The official motto of the US Army is "This We'll Defend." After three months of chaotic, dangerous, and at times deeply embarrassing leadership by Secretary of Defense Pete Hegseth, much of Washington is asking Trump why This is what he continues to defend. The only new weapon Hegseth has added to the Pentagon’s arsenal is the political bombshell. But, despite multiple accounts of sharing war plans with unauthorized chat group members on Signal and what the NYT (Gift Article) describes as "a run of chaos that is unmatched in the recent history of the Defense Department," the president continues to turn a blind eye to his Def Sec's shortcomings.
+ Jonathan Lemire in The Atlantic (Gift Article): Why Trump Is Standing by Hegseth, for Now. "Secretary of Defense Pete Hegseth shared sensitive attack plans in a Signal group chat. No, not that one—a different one. Some of his top Pentagon aides have been ousted, but few in the building are sure what they were ousted for, or even by whom. And the talk in Washington revolves around who might be on the short list to replace him, even as President Donald Trump delivered a firm defense of Hegseth today while standing a few feet away from a giant bunny. That surreal sight—at the White House Easter Egg Roll this morning—seemed oddly fitting on a day when the world’s largest military was enveloped in a level of dysfunction that bordered on the comical, except for the hundreds of billions of dollars of fighter jets and tanks involved."

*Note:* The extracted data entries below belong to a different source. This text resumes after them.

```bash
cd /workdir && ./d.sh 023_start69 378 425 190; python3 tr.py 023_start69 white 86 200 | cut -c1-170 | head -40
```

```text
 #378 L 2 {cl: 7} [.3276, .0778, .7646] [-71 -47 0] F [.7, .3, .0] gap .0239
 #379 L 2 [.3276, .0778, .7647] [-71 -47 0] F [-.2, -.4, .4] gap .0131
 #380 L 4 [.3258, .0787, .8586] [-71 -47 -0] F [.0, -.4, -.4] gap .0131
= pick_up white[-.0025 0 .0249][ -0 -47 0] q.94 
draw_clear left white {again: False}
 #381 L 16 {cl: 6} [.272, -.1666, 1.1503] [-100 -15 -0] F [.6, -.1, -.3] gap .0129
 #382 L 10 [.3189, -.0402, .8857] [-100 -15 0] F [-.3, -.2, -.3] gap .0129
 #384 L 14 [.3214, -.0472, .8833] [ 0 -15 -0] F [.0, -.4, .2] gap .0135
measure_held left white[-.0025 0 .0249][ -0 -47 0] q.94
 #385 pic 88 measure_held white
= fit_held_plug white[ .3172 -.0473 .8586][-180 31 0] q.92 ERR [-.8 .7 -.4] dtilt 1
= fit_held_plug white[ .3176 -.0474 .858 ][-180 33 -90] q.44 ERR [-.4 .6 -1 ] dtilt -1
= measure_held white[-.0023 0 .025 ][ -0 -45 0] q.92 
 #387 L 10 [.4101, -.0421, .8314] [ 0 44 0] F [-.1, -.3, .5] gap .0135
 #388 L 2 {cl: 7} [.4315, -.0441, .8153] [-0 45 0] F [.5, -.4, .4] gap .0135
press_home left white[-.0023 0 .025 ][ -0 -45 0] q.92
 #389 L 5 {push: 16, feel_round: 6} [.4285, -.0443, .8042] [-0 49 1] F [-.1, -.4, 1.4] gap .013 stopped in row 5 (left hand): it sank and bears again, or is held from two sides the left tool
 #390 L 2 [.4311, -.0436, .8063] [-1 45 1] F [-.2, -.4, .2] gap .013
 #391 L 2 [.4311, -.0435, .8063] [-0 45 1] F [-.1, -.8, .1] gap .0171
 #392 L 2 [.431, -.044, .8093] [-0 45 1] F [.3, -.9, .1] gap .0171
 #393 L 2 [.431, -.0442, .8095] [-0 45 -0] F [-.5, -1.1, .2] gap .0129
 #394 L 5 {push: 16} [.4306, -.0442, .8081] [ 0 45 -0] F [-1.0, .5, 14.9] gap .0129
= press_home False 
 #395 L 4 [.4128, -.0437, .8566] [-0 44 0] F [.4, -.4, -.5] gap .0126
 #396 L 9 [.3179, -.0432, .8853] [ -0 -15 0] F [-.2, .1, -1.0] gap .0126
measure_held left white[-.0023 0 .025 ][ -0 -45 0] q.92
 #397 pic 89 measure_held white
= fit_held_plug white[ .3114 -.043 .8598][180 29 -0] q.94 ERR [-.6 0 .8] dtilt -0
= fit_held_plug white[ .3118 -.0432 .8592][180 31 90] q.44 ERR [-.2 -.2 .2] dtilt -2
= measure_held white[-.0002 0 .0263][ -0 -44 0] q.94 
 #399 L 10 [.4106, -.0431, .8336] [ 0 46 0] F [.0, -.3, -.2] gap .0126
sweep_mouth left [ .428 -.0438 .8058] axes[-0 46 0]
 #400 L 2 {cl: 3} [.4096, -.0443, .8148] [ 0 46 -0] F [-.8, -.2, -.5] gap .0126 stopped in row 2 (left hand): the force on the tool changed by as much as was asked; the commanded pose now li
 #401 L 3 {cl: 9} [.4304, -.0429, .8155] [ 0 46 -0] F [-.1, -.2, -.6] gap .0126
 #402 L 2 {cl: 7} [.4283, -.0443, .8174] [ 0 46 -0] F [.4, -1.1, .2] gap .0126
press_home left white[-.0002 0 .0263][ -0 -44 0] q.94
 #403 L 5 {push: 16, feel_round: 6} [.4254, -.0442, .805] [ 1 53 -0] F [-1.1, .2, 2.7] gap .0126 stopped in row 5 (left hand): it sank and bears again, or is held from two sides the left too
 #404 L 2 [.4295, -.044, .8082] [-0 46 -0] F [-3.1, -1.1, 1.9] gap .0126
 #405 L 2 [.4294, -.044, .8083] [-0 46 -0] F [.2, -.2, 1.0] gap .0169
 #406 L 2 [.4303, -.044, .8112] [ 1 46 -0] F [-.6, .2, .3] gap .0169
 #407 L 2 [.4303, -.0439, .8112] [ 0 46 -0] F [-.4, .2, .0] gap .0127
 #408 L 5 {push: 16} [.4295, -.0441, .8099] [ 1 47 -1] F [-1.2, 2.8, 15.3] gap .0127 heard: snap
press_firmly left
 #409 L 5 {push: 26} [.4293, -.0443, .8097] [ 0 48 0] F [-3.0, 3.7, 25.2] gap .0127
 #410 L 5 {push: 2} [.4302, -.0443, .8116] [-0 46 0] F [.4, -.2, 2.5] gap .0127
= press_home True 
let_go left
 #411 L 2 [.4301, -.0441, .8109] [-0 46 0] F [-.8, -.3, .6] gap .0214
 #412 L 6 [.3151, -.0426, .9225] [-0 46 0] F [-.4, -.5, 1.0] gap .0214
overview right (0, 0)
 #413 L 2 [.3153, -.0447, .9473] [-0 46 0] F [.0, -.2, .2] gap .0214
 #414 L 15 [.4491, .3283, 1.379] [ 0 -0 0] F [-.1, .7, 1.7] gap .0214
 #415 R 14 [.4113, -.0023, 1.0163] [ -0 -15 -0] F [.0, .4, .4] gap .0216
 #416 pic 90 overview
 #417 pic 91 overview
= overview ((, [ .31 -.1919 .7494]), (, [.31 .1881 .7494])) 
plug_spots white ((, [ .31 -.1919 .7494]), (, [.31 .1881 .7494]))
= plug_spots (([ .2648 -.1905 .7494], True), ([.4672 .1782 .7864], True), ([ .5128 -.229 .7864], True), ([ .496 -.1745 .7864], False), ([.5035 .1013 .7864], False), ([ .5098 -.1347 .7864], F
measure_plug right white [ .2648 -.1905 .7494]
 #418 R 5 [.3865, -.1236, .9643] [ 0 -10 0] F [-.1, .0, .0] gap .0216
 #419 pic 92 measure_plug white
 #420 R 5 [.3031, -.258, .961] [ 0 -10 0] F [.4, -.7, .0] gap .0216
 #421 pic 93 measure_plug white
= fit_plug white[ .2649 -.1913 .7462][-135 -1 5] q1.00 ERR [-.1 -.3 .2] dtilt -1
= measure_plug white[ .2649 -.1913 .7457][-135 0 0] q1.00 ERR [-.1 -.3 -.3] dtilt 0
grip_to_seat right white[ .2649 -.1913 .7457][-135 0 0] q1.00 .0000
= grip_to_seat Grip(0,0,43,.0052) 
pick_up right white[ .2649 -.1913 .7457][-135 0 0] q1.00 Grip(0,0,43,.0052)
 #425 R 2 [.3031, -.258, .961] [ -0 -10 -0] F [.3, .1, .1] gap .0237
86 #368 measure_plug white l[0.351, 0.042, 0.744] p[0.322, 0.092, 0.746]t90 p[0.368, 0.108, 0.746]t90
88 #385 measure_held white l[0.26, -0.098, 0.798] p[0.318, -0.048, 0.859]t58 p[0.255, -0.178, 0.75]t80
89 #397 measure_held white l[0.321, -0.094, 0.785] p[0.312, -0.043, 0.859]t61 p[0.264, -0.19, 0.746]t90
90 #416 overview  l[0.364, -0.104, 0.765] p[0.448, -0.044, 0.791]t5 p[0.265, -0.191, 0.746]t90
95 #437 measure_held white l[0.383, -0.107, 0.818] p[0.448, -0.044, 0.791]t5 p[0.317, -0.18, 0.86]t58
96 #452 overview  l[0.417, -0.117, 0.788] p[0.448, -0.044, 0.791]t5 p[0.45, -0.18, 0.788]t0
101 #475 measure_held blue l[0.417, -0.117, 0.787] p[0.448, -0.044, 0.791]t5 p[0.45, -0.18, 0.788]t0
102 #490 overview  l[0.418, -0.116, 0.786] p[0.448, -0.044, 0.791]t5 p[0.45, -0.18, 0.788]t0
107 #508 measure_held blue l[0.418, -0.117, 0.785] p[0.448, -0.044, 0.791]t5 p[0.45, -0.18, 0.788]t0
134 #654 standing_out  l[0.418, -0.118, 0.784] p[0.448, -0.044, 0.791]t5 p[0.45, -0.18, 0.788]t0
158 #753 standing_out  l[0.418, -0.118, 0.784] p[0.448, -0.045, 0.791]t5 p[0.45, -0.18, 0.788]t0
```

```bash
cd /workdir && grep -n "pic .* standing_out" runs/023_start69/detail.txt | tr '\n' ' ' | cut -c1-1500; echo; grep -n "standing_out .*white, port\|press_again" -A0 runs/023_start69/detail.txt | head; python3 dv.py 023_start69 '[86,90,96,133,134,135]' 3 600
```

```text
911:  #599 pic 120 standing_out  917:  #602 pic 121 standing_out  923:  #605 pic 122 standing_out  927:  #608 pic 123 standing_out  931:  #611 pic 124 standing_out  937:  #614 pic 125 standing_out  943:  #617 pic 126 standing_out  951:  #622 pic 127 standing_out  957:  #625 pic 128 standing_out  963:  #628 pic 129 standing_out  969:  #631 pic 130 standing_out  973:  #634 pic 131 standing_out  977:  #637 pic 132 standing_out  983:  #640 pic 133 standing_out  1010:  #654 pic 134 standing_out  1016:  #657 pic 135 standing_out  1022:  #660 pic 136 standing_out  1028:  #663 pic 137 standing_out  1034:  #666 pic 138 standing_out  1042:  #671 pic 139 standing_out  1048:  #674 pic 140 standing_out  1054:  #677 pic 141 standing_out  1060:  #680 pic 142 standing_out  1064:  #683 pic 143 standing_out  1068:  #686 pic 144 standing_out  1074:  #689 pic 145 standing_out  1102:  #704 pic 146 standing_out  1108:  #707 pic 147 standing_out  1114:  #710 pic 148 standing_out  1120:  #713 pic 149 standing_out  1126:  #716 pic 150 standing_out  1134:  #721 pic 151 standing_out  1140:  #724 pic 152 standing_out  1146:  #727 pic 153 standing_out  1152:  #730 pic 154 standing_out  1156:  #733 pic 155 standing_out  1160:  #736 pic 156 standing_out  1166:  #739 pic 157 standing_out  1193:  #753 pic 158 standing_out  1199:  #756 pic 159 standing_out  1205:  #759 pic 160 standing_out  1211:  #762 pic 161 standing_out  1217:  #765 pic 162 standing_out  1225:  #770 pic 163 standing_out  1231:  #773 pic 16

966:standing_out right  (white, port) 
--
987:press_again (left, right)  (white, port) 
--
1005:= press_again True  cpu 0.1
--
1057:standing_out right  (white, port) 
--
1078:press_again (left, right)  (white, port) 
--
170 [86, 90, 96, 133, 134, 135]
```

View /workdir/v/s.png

+ Hegseth may eventually be ousted, but it's worth noting a few things. One, Trump is in his authoritarian mindset and doesn't want to acquiesce to outside (or inside) pressures like he did during his first term. Two, during that first term, most of those who left the administration had pretty terrible things to say about the administration. Three, it's hard not to see that a goal of this administration has been to weaken American institutions and prowess while fixating on DEI, book banning, and attacks on political opponents. By those standards, Hegseth, with a heavy dose of media razzle dazzle, seems to be following his marching orders to a T(rump).
2
Under the Influencer
Parents are more worried about the impact of social media use on their teens' mental health than teens themselves are. And teens are more worried about the impact of social media on the mental health of their peers than the impact on them personally. For today's teens, social media is so fully integrated into their broader social lives, a teen's ability to suss out its effects as a separate line item in a survey seems a little sus. Here's the latest from Pew on Teens, Social Media and Mental Health.
3
Sub Optimal
"Deep inside a subway station in Brooklyn, in a cramped, industrial room, Dyanesha Pryor pushes in a metal lever on a hulking machine that was installed nearly a century ago. A few hundred feet away, a signal light flashes red and a train that had been rumbling down the local tracks slides to a stop. Ms. Pryor, a transit worker, pulls another lever and a section of rail shifts into place, allowing the local train to merge onto a shared track in front of a waiting express train. She then restores the signal to green and the local rolls into the station." For anyone with deep fears that AI is taking over everything, the way the NYC Subway is operated may come as a relief. Some of that relief may be thrown off track when you learn that vast swaths of the subway still rely on signal equipment from the Great Depression. From the NYT (Gift Article), a really cool, Inside Look at the Subway’s Archaic Signal System. (I still haven't gotten over the fact that they stopped using tokens.)
4
Cobra Chai
"Tiger Schulmann’s martial-arts empire is vast. He has fifty-four schools across the Northeast, where his senseis turn ninety-eight-pound weaklings into warriors for a few thousand dollars a pop. The franchise grosses more than $35 million a year, and Schulmann himself has made a fortune. At sixty-two, he’s still got that intimidating aura, flinty stare—and the eight-pack too ... But behind the pressed white uniforms and kids’ birthday parties, Tiger Schulmann’s Karate was once a Wild West of broken bones and bruised egos, fortunes made and reputations squandered, where many of the hits were below the black belt. Schulmann invited the wrath of prosecutors and police, aggrieved former senseis, and keyboard ninjas who called him a 'scumbag' and 'scam artist.'" David Gauvey Herbert waxes on about a karate empire in Esquire: Bad Dojo: Tiger Schulmann Didn’t Get to Be America’s No. 1 Karate Kingpin Without Busting a Few Faces. "The origin story is legend, told to prospective students, printed in karate magazines, plastered on the wall of the franchise’s New Jersey headquarters: One day in 1972, Schulmann’s older brother Ben crawled home from the bus stop after anti-Semitic bullies broke his leg."
5
Extra, Extra
Breaking Up is Hard to Do: In normal times, the fact that Google may be on the brink of a breakup would be a lot bigger news. There's more than a little irony to the fact that Google's dominance over search and advertising is being addressed at a moment when the whole way we interact with the internet is being upended by AI.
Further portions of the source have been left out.